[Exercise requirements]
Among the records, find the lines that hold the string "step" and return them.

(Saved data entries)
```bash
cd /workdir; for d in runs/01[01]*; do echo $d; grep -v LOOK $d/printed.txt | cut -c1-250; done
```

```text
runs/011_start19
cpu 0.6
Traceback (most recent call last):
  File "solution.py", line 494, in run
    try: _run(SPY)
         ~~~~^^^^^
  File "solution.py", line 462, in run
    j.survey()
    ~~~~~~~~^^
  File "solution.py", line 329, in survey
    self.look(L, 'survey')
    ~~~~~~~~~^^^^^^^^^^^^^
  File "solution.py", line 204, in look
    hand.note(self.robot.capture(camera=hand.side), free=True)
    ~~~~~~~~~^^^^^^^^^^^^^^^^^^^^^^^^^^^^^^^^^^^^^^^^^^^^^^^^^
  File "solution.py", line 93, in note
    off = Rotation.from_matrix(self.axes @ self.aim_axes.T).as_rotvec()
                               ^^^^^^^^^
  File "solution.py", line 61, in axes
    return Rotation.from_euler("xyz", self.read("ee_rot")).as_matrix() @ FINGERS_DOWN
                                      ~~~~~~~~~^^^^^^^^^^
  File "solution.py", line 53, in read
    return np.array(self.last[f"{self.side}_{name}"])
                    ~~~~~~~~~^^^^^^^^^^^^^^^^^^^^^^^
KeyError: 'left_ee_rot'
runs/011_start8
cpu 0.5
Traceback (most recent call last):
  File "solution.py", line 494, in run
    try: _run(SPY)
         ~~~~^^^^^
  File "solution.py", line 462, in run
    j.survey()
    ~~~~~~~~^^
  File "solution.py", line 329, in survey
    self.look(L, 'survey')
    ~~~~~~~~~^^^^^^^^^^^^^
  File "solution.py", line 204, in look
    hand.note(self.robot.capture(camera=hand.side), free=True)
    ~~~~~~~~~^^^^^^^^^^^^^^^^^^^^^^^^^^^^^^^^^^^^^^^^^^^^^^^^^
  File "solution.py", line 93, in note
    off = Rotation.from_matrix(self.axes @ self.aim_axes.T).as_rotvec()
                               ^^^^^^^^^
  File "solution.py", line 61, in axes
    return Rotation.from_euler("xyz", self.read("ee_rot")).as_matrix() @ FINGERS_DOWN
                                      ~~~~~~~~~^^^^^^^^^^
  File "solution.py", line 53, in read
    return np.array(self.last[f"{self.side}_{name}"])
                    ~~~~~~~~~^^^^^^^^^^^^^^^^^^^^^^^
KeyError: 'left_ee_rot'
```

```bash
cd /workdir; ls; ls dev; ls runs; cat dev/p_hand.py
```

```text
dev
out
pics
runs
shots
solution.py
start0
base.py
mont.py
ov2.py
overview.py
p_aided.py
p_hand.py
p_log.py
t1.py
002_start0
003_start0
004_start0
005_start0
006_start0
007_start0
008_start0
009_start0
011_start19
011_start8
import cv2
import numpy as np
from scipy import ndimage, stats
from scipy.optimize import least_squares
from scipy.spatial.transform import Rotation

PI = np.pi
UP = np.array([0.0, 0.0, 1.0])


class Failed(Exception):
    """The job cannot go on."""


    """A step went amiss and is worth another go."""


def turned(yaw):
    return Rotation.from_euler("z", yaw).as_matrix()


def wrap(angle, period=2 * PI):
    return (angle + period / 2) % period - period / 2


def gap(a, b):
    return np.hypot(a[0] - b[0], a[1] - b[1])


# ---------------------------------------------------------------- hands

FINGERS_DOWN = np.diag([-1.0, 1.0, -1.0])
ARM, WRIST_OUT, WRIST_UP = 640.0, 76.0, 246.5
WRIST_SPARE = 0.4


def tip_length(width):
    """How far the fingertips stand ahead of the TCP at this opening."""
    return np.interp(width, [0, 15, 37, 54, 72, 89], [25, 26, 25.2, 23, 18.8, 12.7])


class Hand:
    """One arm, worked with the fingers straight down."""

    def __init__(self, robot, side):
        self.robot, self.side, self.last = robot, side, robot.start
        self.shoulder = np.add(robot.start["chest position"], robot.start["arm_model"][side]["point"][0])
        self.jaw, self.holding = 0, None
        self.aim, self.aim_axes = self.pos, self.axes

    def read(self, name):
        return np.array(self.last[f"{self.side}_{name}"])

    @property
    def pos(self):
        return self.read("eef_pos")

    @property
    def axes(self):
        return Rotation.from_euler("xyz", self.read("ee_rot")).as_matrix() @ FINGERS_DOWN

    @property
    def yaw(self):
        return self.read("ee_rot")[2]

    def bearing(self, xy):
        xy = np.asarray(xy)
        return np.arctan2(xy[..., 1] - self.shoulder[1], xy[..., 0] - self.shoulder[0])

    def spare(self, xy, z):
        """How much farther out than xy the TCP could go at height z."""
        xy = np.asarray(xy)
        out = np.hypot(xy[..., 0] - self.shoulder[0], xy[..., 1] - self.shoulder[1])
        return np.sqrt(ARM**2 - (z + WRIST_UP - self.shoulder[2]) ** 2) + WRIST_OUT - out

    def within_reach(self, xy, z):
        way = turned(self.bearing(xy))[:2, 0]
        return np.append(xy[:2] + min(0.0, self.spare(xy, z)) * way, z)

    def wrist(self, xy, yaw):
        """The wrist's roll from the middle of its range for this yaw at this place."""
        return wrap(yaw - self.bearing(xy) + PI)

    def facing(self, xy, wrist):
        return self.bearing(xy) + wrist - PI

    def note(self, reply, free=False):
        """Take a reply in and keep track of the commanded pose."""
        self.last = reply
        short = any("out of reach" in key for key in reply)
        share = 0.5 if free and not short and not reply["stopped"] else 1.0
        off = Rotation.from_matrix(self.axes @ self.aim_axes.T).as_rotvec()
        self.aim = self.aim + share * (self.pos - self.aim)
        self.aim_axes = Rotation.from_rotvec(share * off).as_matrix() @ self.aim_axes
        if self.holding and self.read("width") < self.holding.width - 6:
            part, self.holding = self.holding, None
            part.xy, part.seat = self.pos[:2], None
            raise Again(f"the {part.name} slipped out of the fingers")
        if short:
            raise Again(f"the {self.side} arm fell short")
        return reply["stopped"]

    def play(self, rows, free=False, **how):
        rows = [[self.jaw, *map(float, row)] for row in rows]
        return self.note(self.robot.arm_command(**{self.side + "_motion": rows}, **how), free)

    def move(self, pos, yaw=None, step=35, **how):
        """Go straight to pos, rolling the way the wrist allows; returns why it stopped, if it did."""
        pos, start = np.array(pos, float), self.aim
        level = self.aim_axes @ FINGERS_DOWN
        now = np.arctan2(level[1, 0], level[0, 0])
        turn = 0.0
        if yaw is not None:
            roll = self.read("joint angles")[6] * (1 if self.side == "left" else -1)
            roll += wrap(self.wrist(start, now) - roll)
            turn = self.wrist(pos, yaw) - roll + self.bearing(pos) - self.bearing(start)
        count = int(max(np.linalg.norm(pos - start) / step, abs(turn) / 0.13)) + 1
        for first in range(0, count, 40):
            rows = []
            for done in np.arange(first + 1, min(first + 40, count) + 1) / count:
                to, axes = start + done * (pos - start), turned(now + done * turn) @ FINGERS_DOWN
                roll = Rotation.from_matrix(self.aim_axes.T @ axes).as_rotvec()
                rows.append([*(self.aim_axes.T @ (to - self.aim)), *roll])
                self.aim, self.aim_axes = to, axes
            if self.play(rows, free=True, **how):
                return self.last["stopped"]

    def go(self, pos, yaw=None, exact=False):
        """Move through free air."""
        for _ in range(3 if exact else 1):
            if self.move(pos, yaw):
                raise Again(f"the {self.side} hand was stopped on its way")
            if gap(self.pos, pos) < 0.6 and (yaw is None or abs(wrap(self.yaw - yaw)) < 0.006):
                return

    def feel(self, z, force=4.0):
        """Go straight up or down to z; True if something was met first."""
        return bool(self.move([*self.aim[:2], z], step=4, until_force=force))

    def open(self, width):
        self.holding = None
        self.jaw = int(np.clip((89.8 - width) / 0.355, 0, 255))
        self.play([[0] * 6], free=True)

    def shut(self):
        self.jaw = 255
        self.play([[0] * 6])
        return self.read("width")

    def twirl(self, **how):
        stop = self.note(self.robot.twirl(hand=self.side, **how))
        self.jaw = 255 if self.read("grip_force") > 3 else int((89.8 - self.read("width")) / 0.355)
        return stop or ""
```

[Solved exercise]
    """A step went amiss and is worth another go."""
    def move(self, pos, yaw=None, step=35, **how):
        count = int(max(np.linalg.norm(pos - start) / step, abs(turn) / 0.13)) + 1
        return bool(self.move([*self.aim[:2], z], step=4, until_force=force))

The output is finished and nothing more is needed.